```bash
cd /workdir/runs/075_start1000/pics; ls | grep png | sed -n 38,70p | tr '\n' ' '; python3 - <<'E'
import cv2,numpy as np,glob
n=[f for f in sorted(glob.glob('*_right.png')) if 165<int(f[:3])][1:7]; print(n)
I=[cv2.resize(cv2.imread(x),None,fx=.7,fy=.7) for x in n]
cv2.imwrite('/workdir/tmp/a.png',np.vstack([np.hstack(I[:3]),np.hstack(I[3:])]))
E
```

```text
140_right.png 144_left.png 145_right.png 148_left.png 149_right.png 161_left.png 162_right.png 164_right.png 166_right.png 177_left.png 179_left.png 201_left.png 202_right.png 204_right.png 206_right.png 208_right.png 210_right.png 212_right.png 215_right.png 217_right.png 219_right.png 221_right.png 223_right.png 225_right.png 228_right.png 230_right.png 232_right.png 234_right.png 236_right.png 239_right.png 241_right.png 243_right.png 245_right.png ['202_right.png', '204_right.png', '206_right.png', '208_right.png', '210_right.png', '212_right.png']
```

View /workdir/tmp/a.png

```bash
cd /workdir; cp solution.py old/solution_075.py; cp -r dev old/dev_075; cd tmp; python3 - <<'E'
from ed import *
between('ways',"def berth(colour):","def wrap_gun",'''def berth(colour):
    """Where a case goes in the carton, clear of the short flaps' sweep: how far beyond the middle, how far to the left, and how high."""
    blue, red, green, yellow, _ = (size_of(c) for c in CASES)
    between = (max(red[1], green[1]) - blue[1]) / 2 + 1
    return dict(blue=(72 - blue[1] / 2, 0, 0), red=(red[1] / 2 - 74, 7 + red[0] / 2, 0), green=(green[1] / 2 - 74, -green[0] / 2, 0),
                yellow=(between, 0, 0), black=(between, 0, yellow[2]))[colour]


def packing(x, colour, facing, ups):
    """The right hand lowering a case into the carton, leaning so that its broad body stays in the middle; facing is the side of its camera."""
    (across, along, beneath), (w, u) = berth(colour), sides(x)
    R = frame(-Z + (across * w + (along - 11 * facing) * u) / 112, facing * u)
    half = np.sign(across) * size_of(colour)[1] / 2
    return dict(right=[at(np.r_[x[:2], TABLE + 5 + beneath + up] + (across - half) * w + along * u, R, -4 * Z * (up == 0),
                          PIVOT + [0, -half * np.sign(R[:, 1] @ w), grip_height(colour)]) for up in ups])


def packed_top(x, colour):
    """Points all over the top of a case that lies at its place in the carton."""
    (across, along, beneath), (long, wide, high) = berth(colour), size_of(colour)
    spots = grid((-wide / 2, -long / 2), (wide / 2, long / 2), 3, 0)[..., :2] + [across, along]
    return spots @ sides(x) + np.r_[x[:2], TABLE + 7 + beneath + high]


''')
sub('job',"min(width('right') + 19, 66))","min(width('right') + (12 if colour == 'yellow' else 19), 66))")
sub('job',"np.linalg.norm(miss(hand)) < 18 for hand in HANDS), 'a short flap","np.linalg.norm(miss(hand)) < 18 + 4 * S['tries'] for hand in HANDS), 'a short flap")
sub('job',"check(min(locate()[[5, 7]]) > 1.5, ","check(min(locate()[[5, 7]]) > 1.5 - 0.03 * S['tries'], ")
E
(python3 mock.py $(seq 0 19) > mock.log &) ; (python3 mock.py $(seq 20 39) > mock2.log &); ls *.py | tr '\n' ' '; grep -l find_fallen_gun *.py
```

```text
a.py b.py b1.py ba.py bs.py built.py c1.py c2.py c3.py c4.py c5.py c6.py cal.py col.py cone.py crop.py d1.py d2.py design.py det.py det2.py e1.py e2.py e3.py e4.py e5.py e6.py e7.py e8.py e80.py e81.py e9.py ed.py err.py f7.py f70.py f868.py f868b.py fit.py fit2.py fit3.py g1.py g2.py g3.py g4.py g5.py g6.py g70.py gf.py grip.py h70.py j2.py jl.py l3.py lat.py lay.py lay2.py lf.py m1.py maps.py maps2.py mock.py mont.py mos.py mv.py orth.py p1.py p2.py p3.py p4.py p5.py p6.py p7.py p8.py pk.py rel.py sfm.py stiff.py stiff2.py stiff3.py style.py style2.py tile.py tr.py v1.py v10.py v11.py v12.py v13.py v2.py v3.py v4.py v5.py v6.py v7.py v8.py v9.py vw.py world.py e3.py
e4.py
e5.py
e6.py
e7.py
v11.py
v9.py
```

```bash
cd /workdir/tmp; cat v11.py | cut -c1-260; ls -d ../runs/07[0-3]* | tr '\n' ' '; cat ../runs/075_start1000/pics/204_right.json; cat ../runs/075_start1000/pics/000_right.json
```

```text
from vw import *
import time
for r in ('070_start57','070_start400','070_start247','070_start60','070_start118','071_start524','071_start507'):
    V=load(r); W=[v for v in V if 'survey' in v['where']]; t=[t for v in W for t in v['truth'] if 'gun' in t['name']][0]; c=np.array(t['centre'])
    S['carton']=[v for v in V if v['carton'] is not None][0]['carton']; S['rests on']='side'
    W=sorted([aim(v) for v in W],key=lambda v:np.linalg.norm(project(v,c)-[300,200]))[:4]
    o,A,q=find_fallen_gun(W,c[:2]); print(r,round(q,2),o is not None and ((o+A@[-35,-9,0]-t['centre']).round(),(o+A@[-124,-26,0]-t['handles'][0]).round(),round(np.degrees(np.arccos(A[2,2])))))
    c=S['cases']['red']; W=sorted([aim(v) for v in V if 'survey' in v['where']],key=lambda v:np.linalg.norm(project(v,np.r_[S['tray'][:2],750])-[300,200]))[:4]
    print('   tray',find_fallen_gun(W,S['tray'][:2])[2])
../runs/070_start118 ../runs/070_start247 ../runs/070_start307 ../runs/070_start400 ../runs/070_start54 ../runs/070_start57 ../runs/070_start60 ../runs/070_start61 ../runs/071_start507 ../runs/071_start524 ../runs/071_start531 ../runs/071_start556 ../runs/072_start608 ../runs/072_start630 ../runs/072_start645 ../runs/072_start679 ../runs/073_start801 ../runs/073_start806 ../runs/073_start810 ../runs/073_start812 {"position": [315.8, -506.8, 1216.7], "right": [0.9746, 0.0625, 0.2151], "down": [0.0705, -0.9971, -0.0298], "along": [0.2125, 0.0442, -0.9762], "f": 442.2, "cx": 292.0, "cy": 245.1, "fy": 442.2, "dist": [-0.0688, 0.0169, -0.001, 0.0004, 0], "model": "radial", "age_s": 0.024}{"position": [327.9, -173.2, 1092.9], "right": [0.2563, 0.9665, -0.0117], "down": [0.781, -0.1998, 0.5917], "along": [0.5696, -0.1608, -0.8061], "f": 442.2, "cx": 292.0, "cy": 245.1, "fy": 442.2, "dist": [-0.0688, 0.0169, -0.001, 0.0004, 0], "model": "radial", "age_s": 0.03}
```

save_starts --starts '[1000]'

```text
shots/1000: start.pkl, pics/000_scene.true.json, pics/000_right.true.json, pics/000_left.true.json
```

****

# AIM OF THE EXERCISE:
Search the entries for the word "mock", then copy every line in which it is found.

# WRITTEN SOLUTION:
(python3 mock.py $(seq 0 19) > mock.log &) ; (python3 mock.py $(seq 20 39) > mock2.log &); ls *.py | tr '\n' ' '; grep -l find_fallen_gun *.py
a.py b.py b1.py ba.py bs.py built.py c1.py c2.py c3.py c4.py c5.py c6.py cal.py col.py cone.py crop.py d1.py d2.py design.py det.py det2.py e1.py e2.py e3.py e4.py e5.py e6.py e7.py e8.py e80.py e81.py e9.py ed.py err.py f7.py f70.py f868.py f868b.py fit.py fit2.py fit3.py g1.py g2.py g3.py g4.py g5.py g6.py g70.py gf.py grip.py h70.py j2.py jl.py l3.py lat.py lay.py lay2.py lf.py m1.py maps.py maps2.py mock.py mont.py mos.py mv.py orth.py p1.py p2.py p3.py p4.py p5.py p6.py p7.py p8.py pk.py rel.py sfm.py stiff.py stiff2.py stiff3.py style.py style2.py tile.py tr.py v1.py v10.py v11.py v12.py v13.py v2.py v3.py v4.py v5.py v6.py v7.py v8.py v9.py vw.py world.py e3.py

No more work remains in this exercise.